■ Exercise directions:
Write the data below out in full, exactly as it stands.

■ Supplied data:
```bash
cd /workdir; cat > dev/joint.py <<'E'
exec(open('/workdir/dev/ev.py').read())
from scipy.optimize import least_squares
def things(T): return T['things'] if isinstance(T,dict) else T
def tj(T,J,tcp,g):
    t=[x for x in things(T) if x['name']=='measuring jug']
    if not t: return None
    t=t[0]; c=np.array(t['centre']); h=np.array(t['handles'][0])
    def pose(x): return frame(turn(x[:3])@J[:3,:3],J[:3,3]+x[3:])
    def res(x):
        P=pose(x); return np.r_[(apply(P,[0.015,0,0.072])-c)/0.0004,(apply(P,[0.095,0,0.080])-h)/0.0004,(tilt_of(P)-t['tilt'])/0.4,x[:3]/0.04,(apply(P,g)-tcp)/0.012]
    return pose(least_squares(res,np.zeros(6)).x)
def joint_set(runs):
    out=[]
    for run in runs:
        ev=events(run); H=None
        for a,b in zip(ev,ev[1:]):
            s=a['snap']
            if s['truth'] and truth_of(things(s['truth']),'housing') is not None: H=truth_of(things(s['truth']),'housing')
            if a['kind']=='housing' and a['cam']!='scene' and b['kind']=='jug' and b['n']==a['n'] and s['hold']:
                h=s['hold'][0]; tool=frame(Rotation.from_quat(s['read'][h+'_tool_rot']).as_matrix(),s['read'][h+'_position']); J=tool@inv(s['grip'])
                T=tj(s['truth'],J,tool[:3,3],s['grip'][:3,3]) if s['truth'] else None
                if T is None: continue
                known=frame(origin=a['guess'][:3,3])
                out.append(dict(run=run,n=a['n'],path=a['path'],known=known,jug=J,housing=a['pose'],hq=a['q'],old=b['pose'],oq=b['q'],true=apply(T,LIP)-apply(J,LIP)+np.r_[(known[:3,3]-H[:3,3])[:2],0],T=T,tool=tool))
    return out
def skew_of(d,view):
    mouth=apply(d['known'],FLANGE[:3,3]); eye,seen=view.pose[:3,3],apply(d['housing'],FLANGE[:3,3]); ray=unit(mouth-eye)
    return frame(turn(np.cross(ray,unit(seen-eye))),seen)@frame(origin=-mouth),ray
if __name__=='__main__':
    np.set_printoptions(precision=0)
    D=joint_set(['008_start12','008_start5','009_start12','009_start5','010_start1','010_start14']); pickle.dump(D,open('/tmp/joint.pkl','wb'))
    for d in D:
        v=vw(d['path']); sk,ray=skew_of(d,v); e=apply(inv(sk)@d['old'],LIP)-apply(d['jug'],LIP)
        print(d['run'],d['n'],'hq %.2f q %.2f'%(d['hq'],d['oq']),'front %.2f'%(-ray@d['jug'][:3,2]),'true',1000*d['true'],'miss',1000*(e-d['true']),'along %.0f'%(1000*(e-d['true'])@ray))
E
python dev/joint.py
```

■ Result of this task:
```bash
cd /workdir; cat > dev/joint.py <<'E'
exec(open('/workdir/dev/ev.py').read())
from scipy.optimize import least_squares
def things(T): return T['things'] if isinstance(T,dict) else T
def tj(T,J,tcp,g):
    t=[x for x in things(T) if x['name']=='measuring jug']
    if not t: return None
    t=t[0]; c=np.array(t['centre']); h=np.array(t['handles'][0])
    def pose(x): return frame(turn(x[:3])@J[:3,:3],J[:3,3]+x[3:])
    def res(x):
        P=pose(x); return np.r_[(apply(P,[0.015,0,0.072])-c)/0.0004,(apply(P,[0.095,0,0.080])-h)/0.0004,(tilt_of(P)-t['tilt'])/0.4,x[:3]/0.04,(apply(P,g)-tcp)/0.012]
    return pose(least_squares(res,np.zeros(6)).x)
def joint_set(runs):
    out=[]
    for run in runs:
        ev=events(run); H=None
        for a,b in zip(ev,ev[1:]):
            s=a['snap']
            if s['truth'] and truth_of(things(s['truth']),'housing') is not None: H=truth_of(things(s['truth']),'housing')
            if a['kind']=='housing' and a['cam']!='scene' and b['kind']=='jug' and b['n']==a['n'] and s['hold']:
                h=s['hold'][0]; tool=frame(Rotation.from_quat(s['read'][h+'_tool_rot']).as_matrix(),s['read'][h+'_position']); J=tool@inv(s['grip'])
                T=tj(s['truth'],J,tool[:3,3],s['grip'][:3,3]) if s['truth'] else None
                if T is None: continue
                known=frame(origin=a['guess'][:3,3])
                out.append(dict(run=run,n=a['n'],path=a['path'],known=known,jug=J,housing=a['pose'],hq=a['q'],old=b['pose'],oq=b['q'],true=apply(T,LIP)-apply(J,LIP)+np.r_[(known[:3,3]-H[:3,3])[:2],0],T=T,tool=tool))
    return out
def skew_of(d,view):
    mouth=apply(d['known'],FLANGE[:3,3]); eye,seen=view.pose[:3,3],apply(d['housing'],FLANGE[:3,3]); ray=unit(mouth-eye)
    return frame(turn(np.cross(ray,unit(seen-eye))),seen)@frame(origin=-mouth),ray
if __name__=='__main__':
    np.set_printoptions(precision=0)
    D=joint_set(['008_start12','008_start5','009_start12','009_start5','010_start1','010_start14']); pickle.dump(D,open('/tmp/joint.pkl','wb'))
    for d in D:
        v=vw(d['path']); sk,ray=skew_of(d,v); e=apply(inv(sk)@d['old'],LIP)-apply(d['jug'],LIP)
        print(d['run'],d['n'],'hq %.2f q %.2f'%(d['hq'],d['oq']),'front %.2f'%(-ray@d['jug'][:3,2]),'true',1000*d['true'],'miss',1000*(e-d['true']),'along %.0f'%(1000*(e-d['true'])@ray))
E
python dev/joint.py
```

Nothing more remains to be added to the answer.